People Power - the missing part of ‘What Good Looks Like’?
We are living in unprecedented times and the NHS and whole health and care system has suffered immense pressure in the last year. The combination of integrated care systems (ICS’s) and digital technology offers huge potential to meet some of these challenges.
NHSX should be congratulated on the release of ‘What Good Looks Like’, a policy designed to encourage ICS’s to get full value out of digital transformation by following some key principles and practices. However, we have three key points which we hope might contribute to a further iteration of the guidance.
1. Tricky Language
It is good to see that NHSX have put the people we are here to serve at the centre of the guidance although the language ‘Empower Citizens’ is tricky. There have been lots of research papers and public debate on the use of the problematic term ‘empower’ and a fair few debates on using the word ‘citizen’. There does need to be sensitivity and understanding of the perspective of people who might not have been yet granted citizenship but who are asylum seekers and refugees in our country. There is a short story in my colleague Pete Nuckley’s blogwhich gives some insight into some of the reasons why there are debates around ethics and exclusivity of the term when used in a health context. When we talk about ‘empowering’ others, we hold and potentially gift power, rather than coming alongside and ‘working with’. We are in danger of ‘doing to’ and that doesn’t always feel very empowering to the recipient.
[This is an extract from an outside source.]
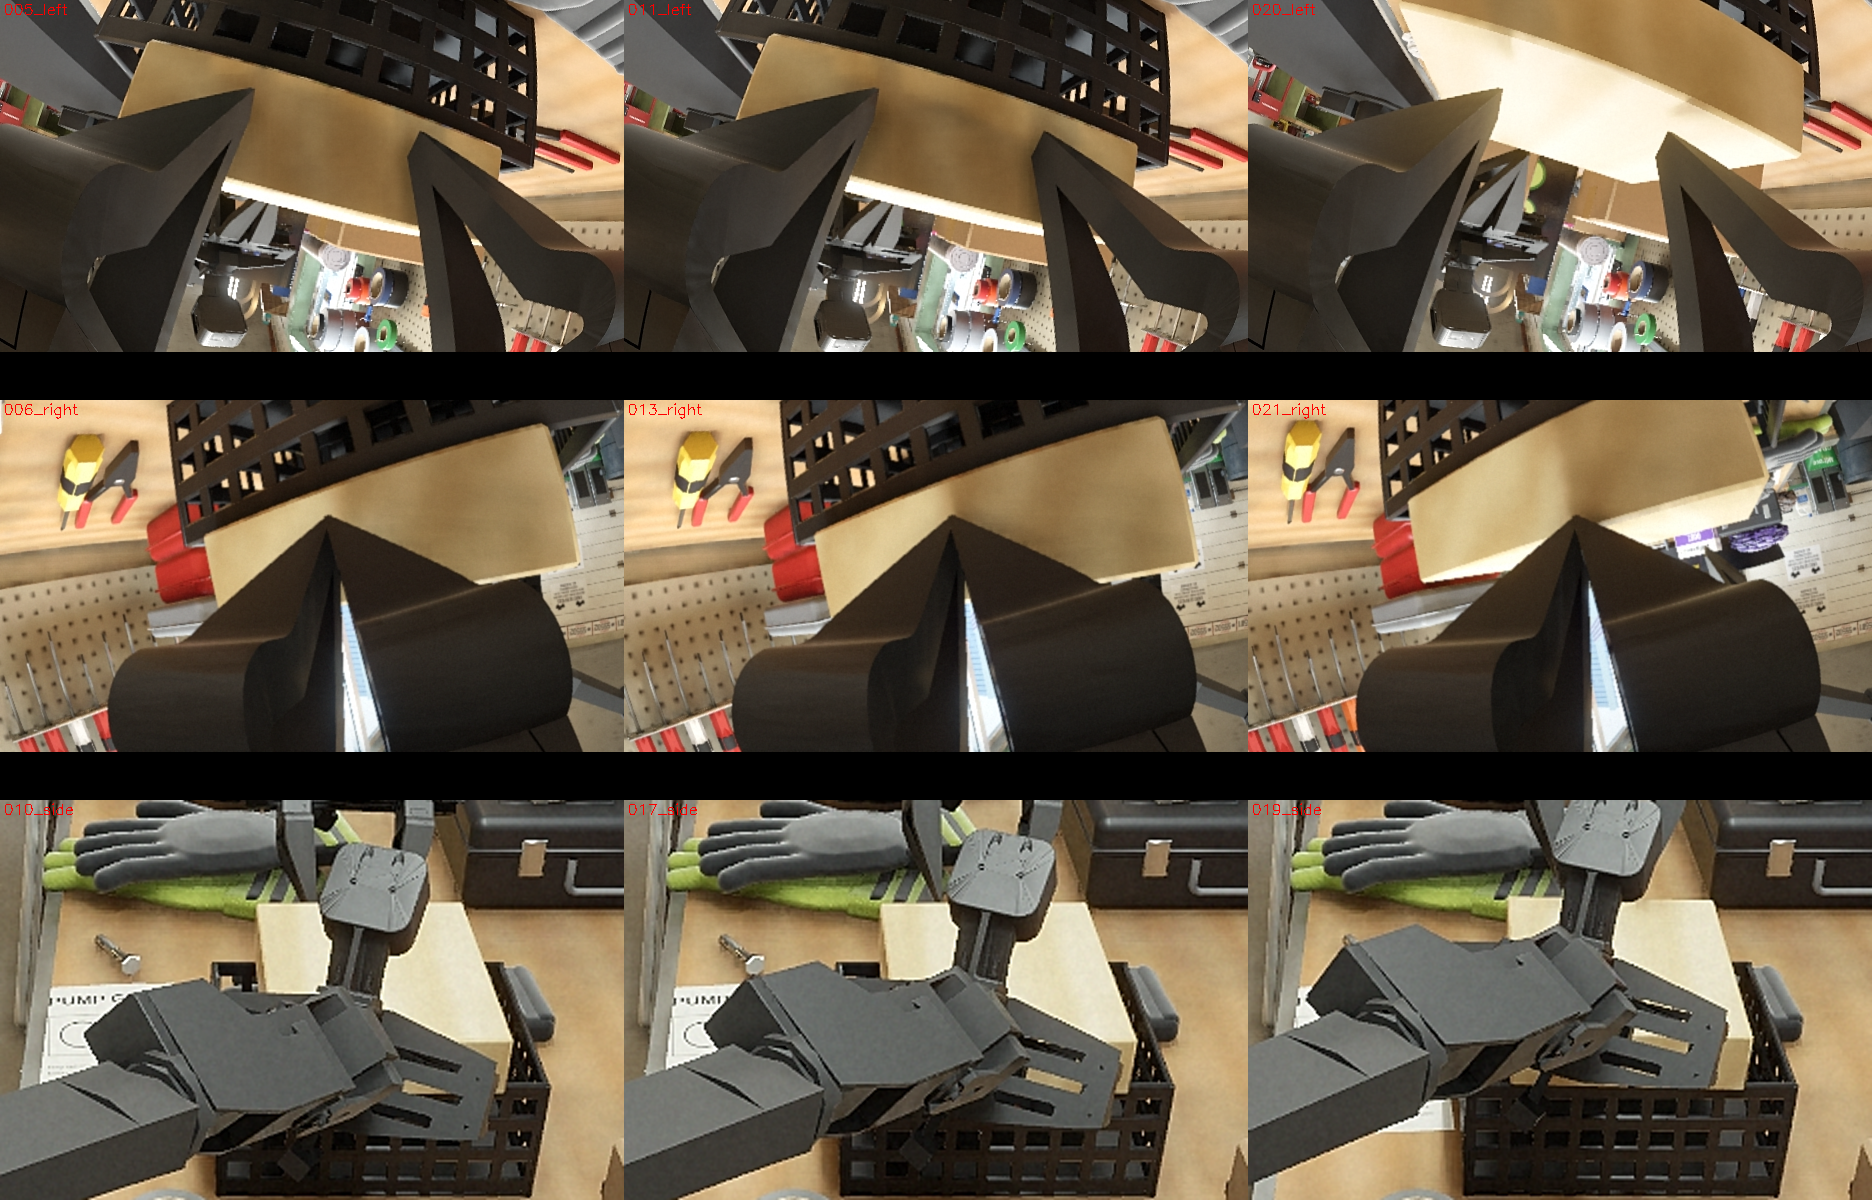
Maybe we could use words and approaches which ‘Enable People Power’ instead of ‘Empower Citizens’.
2. The ‘We’ Approach
I think what NHSX and others are getting at is enabling people to have the tools and information to be able to make choices and manage their health and live as well as possible.
An alternative would be to use a co-design approach of ‘working with’, understanding and valuing the skills, knowledge and insight that we all bring to the table and building relationships of shared trust, understanding and purpose?
This sense of ‘we’ is also important in terms of focusing on communities as well as individuals. I love the Aboriginal definition of health as it highlights and values the inter-connection between the wellbeing of individuals and their communities.
‘Aboriginal health” means not just the physical well-being of an individual but refers to the social, emotional and cultural well-being of the whole Community in which each individual is able to achieve their full potential as a human being thereby bringing about the total well-being of their Community. It is a whole of life view and includes the cyclical concept of life-death-life.’
There is plenty of evidence out there on the power of community in health and wellbeing, for example, David Buck from the Kings Fund has written about it here.
3. Inclusive Digital Transformation
The ‘Empower Citizens’ section starts off with the phrase ‘Citizens are at the centre of service design and have access to a standard set of digital services that suit all literacy and digital inclusion needs’
Our team were delighted to see a mention of digital inclusion in the guidance but the phrase ‘a standard set of digital services that suit all literacy and digital inclusion needs’ doesn’t fit with the findings of our research.
There will always be some people for whom digital services are not an option, e.g. people living with severe mental illness may be paranoid and fearful about having technology. Some of the barriers aren’t necessarily about the standards, they might be about poverty, culture, trust and the availability of private spaces. A very important consideration that emerges from every piece of related research we have carried out has been considering the specific needs and context for each person and customising the (digital) service around them. NHSX are right to identify there needs to be some basic co-designed standards but it won’t solve all the digital exclusion barriers and those standards will never suit all literacy and digital inclusion needs.
It is heartening to read that ICS’s should be thinking about digital exclusion issues strategically but it is disappointing to see it tucked away in the corner of the ‘Empower Citizens’ section - as a separate strategy and focused on initiatives. Bolder might be to invite ICS’s to take an ‘Inclusive Digital Transformation’ approach making it THE strategy not a strategy.
There are lots more insights we could share here but this is already too long a blog post so just a few key points which could be included in a next iteration:
Co-design inclusion into digital transformation upfront, as far upstream as possible.
Cross-sector (NHS, Local Govt, VCS) leaders work together to champion inclusion digital transformation.
Collect and analyse specific data on exclusion and recognise experience and insight as valuable information.
Map existing and potential inclusion assets as a key starting point and pool resources and build effective cross sector approaches including valuing community assets who are often trusted touchpoints for the most disadvantaged, excluded and seldom heard communities.
Take a strategic whole system approach to digital inclusion activities including digital and data poverty and digital health literacy
Recognise that sometimes staff are also digitally excluded and that they are potentially part of the solution to digital exclusion.
Congratulations once again to the team that have worked hard to produce this first iteration, it is a brilliant start. I hope the next version recognises and helps ICS’s unleash the full value of diverse and inclusive People Power.